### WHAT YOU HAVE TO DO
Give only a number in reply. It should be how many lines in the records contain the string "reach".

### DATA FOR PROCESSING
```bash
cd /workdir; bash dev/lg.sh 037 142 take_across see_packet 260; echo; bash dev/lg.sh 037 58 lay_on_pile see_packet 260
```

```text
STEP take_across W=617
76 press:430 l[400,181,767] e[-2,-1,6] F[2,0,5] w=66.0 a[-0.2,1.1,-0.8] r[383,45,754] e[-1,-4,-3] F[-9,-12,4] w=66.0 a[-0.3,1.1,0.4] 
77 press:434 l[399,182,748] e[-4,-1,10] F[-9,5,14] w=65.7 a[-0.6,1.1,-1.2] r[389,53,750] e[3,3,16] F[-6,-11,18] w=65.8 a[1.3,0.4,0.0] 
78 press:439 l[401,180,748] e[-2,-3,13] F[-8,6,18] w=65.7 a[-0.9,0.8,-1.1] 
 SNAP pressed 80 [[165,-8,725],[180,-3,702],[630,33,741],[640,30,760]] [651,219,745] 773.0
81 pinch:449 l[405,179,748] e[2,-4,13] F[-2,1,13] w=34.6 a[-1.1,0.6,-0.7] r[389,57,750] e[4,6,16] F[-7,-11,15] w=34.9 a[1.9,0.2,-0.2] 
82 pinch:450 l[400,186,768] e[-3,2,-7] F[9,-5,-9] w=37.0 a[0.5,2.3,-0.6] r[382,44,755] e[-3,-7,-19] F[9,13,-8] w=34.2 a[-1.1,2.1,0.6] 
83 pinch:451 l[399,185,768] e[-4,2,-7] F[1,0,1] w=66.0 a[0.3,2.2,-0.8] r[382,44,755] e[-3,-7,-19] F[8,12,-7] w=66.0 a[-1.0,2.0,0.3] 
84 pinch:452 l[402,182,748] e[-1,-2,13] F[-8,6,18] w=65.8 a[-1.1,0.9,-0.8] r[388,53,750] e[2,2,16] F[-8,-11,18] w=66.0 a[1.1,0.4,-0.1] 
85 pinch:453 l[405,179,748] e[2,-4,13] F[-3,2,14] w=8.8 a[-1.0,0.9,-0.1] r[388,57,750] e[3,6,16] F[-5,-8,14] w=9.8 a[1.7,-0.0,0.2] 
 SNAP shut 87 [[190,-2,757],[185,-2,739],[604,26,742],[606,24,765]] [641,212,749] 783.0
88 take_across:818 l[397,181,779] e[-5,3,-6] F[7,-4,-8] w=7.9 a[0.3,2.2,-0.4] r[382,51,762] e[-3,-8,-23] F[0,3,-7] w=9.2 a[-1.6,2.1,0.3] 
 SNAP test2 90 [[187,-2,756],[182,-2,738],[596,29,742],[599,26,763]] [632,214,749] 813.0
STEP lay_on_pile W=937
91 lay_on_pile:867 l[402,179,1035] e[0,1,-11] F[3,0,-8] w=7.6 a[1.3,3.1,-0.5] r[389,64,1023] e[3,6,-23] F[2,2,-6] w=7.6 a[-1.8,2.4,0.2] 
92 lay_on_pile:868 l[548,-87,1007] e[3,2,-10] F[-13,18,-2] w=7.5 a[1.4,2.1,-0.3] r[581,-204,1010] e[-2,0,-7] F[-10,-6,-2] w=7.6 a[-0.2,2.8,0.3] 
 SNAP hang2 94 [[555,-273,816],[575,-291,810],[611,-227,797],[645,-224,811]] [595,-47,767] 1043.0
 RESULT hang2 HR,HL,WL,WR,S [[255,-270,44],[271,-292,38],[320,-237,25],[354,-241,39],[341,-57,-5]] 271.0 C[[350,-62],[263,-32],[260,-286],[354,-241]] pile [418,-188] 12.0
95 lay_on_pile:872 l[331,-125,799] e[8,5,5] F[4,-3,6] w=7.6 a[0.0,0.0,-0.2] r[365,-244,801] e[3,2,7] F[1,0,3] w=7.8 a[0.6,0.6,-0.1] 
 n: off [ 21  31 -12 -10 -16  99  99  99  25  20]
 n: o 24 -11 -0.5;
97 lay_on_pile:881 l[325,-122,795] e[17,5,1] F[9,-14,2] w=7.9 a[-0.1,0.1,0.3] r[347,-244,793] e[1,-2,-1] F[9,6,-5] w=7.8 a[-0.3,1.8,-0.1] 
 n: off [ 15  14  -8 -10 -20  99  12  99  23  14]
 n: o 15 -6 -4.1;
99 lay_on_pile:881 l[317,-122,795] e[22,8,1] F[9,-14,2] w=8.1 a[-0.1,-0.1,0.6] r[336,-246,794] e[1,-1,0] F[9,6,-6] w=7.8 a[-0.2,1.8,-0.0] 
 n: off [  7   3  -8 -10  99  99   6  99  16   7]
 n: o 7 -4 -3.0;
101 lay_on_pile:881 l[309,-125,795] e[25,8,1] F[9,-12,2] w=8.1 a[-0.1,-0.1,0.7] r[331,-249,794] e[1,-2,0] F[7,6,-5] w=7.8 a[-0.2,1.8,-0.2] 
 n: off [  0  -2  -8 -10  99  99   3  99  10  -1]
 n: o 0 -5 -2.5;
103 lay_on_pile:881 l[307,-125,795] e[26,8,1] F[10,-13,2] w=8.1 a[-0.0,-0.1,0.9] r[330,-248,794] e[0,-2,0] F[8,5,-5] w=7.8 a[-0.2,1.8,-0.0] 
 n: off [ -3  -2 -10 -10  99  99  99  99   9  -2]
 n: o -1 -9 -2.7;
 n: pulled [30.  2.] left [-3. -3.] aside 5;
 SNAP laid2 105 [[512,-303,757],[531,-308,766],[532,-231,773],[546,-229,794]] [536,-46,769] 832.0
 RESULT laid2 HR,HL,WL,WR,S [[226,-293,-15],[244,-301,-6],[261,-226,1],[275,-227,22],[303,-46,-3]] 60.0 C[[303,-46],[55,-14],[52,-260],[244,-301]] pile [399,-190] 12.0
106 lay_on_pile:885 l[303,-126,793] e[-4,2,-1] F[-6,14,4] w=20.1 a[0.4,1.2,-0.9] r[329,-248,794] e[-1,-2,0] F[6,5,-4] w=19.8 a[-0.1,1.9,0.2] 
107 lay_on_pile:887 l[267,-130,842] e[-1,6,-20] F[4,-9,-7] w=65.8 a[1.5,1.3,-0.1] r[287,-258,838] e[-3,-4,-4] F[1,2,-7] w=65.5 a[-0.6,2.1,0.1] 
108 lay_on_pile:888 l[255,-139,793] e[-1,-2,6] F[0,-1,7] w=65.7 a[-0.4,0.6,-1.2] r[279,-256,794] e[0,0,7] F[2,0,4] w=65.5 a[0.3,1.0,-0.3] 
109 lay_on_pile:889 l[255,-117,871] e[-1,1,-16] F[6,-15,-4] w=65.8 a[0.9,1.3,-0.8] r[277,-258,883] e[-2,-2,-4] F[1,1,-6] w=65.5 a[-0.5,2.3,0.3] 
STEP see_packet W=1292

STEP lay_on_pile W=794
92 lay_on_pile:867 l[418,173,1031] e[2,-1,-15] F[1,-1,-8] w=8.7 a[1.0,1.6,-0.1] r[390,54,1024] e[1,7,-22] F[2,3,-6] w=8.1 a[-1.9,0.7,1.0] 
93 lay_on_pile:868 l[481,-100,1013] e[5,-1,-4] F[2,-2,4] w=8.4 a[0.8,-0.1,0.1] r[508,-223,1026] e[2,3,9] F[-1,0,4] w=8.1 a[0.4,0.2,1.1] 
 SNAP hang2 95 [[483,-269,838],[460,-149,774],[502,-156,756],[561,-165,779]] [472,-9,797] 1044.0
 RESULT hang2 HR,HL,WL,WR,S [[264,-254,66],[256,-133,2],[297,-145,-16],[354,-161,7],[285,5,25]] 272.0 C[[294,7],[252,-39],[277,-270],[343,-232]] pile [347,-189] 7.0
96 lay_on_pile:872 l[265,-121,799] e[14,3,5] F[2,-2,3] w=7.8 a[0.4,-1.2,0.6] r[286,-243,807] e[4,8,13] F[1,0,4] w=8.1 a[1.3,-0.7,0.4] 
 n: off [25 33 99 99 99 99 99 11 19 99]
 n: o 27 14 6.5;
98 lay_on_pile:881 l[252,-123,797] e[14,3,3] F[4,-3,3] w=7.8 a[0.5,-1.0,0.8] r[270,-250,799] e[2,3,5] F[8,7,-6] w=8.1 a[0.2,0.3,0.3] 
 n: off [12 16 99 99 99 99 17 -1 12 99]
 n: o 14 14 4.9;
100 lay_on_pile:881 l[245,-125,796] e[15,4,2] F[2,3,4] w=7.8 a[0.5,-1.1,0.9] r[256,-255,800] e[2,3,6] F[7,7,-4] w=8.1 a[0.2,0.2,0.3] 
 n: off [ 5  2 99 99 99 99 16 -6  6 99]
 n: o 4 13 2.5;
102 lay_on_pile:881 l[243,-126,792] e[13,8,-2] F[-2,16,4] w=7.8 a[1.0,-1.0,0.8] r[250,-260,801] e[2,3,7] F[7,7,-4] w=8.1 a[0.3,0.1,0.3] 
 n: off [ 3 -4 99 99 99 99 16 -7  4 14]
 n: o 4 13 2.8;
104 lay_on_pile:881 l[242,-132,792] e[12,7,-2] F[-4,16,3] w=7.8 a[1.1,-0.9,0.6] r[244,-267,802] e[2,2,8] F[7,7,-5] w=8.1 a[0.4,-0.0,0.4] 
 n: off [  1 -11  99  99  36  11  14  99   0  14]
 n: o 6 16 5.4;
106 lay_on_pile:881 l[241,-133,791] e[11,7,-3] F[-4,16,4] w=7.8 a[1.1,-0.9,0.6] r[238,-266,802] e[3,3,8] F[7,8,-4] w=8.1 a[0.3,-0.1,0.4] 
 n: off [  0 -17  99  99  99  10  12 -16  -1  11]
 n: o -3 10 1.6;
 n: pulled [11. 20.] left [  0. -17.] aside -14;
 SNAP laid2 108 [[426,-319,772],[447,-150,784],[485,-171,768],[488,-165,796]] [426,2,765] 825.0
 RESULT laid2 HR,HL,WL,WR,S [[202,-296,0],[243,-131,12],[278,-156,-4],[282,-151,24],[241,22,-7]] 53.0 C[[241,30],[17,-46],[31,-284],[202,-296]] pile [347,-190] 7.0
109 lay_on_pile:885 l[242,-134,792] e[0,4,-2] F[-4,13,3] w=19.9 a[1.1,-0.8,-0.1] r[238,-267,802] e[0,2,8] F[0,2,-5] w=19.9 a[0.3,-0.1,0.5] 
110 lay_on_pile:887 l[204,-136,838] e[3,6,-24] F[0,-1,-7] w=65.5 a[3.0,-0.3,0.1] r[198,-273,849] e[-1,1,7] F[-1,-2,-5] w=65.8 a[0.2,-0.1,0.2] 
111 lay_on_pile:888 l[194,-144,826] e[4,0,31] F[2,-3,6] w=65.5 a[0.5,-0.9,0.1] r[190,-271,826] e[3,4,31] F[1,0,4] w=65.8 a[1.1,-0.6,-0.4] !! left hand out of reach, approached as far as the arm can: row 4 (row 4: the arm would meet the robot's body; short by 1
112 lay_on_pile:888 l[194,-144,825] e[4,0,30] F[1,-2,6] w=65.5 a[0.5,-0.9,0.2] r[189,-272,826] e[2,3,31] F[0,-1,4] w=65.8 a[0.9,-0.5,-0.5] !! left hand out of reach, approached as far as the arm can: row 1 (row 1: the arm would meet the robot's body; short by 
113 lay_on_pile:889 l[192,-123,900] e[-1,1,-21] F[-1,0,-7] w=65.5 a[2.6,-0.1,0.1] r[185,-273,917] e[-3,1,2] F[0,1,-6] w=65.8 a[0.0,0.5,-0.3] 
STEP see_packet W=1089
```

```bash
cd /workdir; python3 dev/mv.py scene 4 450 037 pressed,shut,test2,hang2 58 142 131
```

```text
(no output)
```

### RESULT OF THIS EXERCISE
2